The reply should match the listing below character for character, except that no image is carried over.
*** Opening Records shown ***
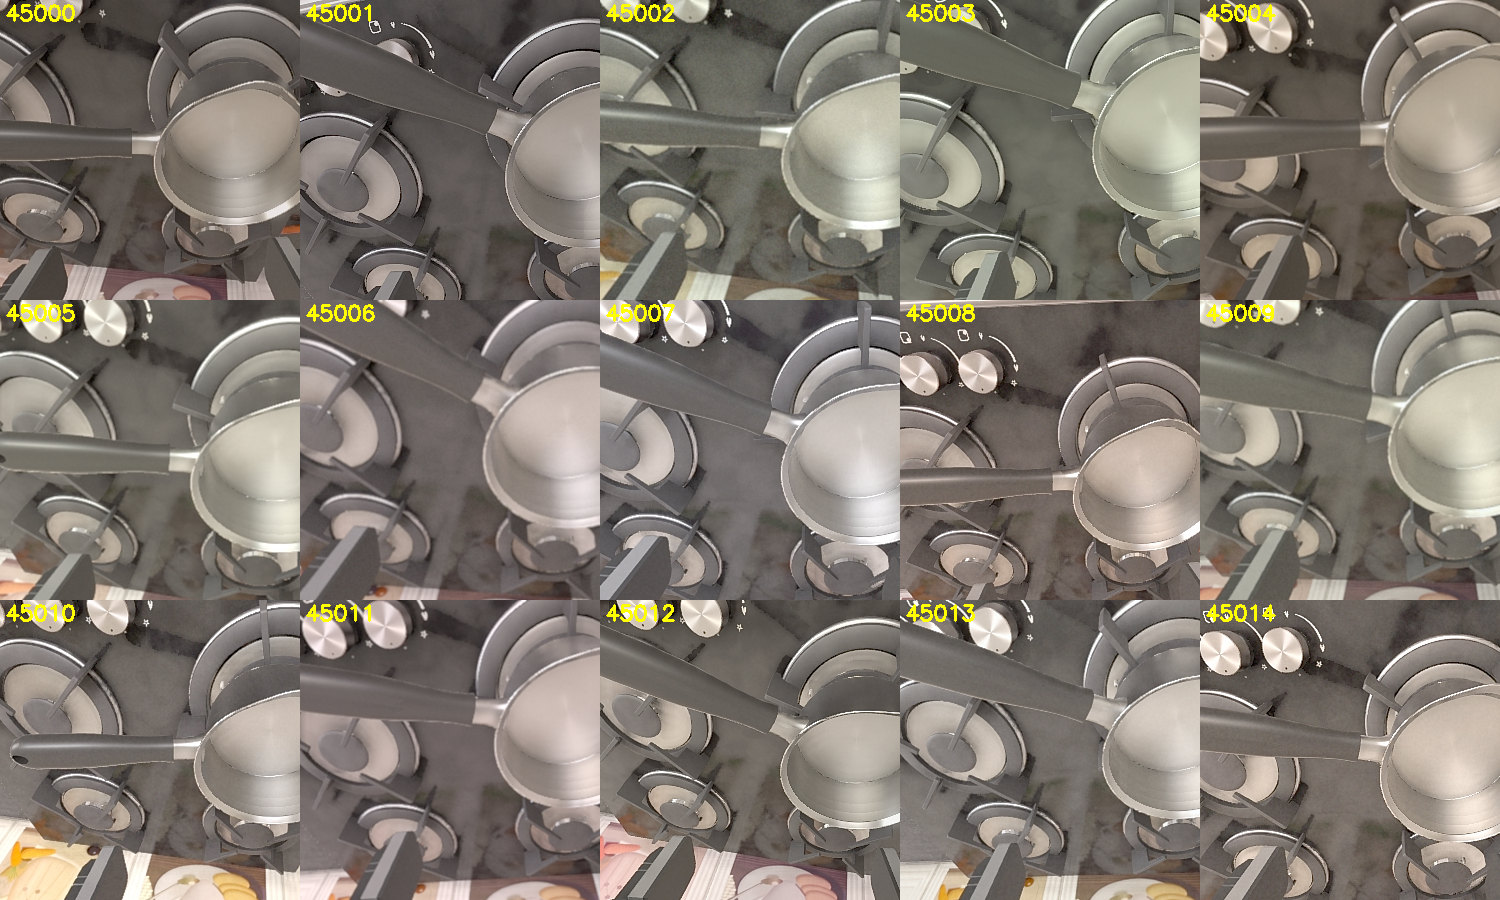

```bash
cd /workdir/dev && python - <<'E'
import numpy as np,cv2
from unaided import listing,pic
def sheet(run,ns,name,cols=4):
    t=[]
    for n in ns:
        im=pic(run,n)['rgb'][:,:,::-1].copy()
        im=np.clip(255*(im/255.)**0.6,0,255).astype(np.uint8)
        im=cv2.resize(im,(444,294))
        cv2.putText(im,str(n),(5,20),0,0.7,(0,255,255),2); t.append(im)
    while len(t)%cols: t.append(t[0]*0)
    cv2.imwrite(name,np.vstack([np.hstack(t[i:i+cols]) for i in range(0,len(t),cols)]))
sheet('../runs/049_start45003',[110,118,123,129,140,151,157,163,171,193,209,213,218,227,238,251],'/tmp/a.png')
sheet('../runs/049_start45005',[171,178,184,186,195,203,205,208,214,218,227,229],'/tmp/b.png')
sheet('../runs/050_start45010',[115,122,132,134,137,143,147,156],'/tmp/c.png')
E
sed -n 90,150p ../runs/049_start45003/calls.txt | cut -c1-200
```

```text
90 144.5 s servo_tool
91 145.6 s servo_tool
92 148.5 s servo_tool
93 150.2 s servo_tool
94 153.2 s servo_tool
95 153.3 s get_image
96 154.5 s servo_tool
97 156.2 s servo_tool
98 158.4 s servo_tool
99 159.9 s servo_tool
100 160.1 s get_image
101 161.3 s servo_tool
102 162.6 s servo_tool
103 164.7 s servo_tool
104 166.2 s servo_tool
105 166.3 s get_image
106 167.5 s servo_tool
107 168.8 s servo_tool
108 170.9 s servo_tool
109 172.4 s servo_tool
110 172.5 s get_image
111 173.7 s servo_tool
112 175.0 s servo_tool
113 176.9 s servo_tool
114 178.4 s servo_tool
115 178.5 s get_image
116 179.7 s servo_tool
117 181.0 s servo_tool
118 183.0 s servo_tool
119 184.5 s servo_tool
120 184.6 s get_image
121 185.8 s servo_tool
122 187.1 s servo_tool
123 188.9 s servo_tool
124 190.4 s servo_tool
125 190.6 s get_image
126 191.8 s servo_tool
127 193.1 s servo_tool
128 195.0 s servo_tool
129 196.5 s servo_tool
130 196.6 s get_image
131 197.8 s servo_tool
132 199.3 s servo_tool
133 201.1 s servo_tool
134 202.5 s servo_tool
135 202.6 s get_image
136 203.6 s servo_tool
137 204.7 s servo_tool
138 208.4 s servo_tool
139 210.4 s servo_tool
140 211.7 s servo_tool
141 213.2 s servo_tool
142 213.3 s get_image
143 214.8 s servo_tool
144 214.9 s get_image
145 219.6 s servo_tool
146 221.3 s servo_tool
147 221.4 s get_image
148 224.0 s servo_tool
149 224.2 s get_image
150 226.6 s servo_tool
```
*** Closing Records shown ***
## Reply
```bash
cd /workdir/dev && python - <<'E'
import numpy as np,cv2
from unaided import listing,pic
def sheet(run,ns,name,cols=4):
    t=[]
    for n in ns:
        im=pic(run,n)['rgb'][:,:,::-1].copy()
        im=np.clip(255*(im/255.)**0.6,0,255).astype(np.uint8)
        im=cv2.resize(im,(444,294))
        cv2.putText(im,str(n),(5,20),0,0.7,(0,255,255),2); t.append(im)
    while len(t)%cols: t.append(t[0]*0)
    cv2.imwrite(name,np.vstack([np.hstack(t[i:i+cols]) for i in range(0,len(t),cols)]))
sheet('../runs/049_start45003',[110,118,123,129,140,151,157,163,171,193,209,213,218,227,238,251],'/tmp/a.png')
sheet('../runs/049_start45005',[171,178,184,186,195,203,205,208,214,218,227,229],'/tmp/b.png')
sheet('../runs/050_start45010',[115,122,132,134,137,143,147,156],'/tmp/c.png')
E
sed -n 90,150p ../runs/049_start45003/calls.txt | cut -c1-200
```

```text
90 144.5 s servo_tool
91 145.6 s servo_tool
92 148.5 s servo_tool
93 150.2 s servo_tool
94 153.2 s servo_tool
95 153.3 s get_image
96 154.5 s servo_tool
97 156.2 s servo_tool
98 158.4 s servo_tool
99 159.9 s servo_tool
100 160.1 s get_image
101 161.3 s servo_tool
102 162.6 s servo_tool
103 164.7 s servo_tool
104 166.2 s servo_tool
105 166.3 s get_image
106 167.5 s servo_tool
107 168.8 s servo_tool
108 170.9 s servo_tool
109 172.4 s servo_tool
110 172.5 s get_image
111 173.7 s servo_tool
112 175.0 s servo_tool
113 176.9 s servo_tool
114 178.4 s servo_tool
115 178.5 s get_image
116 179.7 s servo_tool
117 181.0 s servo_tool
118 183.0 s servo_tool
119 184.5 s servo_tool
120 184.6 s get_image
121 185.8 s servo_tool
122 187.1 s servo_tool
123 188.9 s servo_tool
124 190.4 s servo_tool
125 190.6 s get_image
126 191.8 s servo_tool
127 193.1 s servo_tool
128 195.0 s servo_tool
129 196.5 s servo_tool
130 196.6 s get_image
131 197.8 s servo_tool
132 199.3 s servo_tool
133 201.1 s servo_tool
134 202.5 s servo_tool
135 202.6 s get_image
136 203.6 s servo_tool
137 204.7 s servo_tool
138 208.4 s servo_tool
139 210.4 s servo_tool
140 211.7 s servo_tool
141 213.2 s servo_tool
142 213.3 s get_image
143 214.8 s servo_tool
144 214.9 s get_image
145 219.6 s servo_tool
146 221.3 s servo_tool
147 221.4 s get_image
148 224.0 s servo_tool
149 224.2 s get_image
150 226.6 s servo_tool
```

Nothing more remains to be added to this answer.